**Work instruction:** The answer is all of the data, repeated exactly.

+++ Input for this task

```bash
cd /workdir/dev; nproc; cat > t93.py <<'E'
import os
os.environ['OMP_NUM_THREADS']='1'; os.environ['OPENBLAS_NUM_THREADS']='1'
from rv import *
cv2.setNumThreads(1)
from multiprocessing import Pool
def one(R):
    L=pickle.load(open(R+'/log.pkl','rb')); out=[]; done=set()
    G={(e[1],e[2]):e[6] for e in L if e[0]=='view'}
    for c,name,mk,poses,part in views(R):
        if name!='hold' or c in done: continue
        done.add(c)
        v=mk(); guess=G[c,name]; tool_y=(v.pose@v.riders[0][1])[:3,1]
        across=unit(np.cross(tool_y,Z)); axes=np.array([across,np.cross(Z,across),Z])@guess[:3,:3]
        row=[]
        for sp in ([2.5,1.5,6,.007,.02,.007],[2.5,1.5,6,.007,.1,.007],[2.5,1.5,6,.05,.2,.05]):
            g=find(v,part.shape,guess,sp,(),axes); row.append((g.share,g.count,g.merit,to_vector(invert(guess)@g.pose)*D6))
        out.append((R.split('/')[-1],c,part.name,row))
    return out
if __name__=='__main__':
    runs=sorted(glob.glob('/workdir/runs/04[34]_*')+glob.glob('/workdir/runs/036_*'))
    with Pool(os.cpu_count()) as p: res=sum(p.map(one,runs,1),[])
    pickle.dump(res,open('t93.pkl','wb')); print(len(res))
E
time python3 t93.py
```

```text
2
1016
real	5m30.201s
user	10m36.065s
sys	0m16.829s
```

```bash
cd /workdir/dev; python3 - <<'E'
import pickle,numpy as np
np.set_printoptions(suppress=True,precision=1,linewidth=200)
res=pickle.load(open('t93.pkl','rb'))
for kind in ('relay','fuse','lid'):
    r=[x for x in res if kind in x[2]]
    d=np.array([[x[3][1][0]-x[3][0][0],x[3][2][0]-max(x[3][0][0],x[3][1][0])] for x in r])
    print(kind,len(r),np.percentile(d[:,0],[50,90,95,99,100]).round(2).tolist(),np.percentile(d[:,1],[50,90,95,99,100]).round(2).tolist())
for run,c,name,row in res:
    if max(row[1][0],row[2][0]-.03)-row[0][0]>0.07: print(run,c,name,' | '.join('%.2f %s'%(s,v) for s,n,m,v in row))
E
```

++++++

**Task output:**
```bash
cd /workdir/dev; nproc; cat > t93.py <<'E'
import os
os.environ['OMP_NUM_THREADS']='1'; os.environ['OPENBLAS_NUM_THREADS']='1'
from rv import *
cv2.setNumThreads(1)
from multiprocessing import Pool
def one(R):
    L=pickle.load(open(R+'/log.pkl','rb')); out=[]; done=set()
    G={(e[1],e[2]):e[6] for e in L if e[0]=='view'}
    for c,name,mk,poses,part in views(R):
        if name!='hold' or c in done: continue
        done.add(c)
        v=mk(); guess=G[c,name]; tool_y=(v.pose@v.riders[0][1])[:3,1]
        across=unit(np.cross(tool_y,Z)); axes=np.array([across,np.cross(Z,across),Z])@guess[:3,:3]
        row=[]
        for sp in ([2.5,1.5,6,.007,.02,.007],[2.5,1.5,6,.007,.1,.007],[2.5,1.5,6,.05,.2,.05]):
            g=find(v,part.shape,guess,sp,(),axes); row.append((g.share,g.count,g.merit,to_vector(invert(guess)@g.pose)*D6))
        out.append((R.split('/')[-1],c,part.name,row))
    return out
if __name__=='__main__':
    runs=sorted(glob.glob('/workdir/runs/04[34]_*')+glob.glob('/workdir/runs/036_*'))
    with Pool(os.cpu_count()) as p: res=sum(p.map(one,runs,1),[])
    pickle.dump(res,open('t93.pkl','wb')); print(len(res))
E
time python3 t93.py
```

```text
2
1016
real	5m30.201s
user	10m36.065s
sys	0m16.829s
```

```bash
cd /workdir/dev; python3 - <<'E'
import pickle,numpy as np
np.set_printoptions(suppress=True,precision=1,linewidth=200)
res=pickle.load(open('t93.pkl','rb'))
for kind in ('relay','fuse','lid'):
    r=[x for x in res if kind in x[2]]
    d=np.array([[x[3][1][0]-x[3][0][0],x[3][2][0]-max(x[3][0][0],x[3][1][0])] for x in r])
    print(kind,len(r),np.percentile(d[:,0],[50,90,95,99,100]).round(2).tolist(),np.percentile(d[:,1],[50,90,95,99,100]).round(2).tolist())
for run,c,name,row in res:
    if max(row[1][0],row[2][0]-.03)-row[0][0]>0.07: print(run,c,name,' | '.join('%.2f %s'%(s,v) for s,n,m,v in row))
E
```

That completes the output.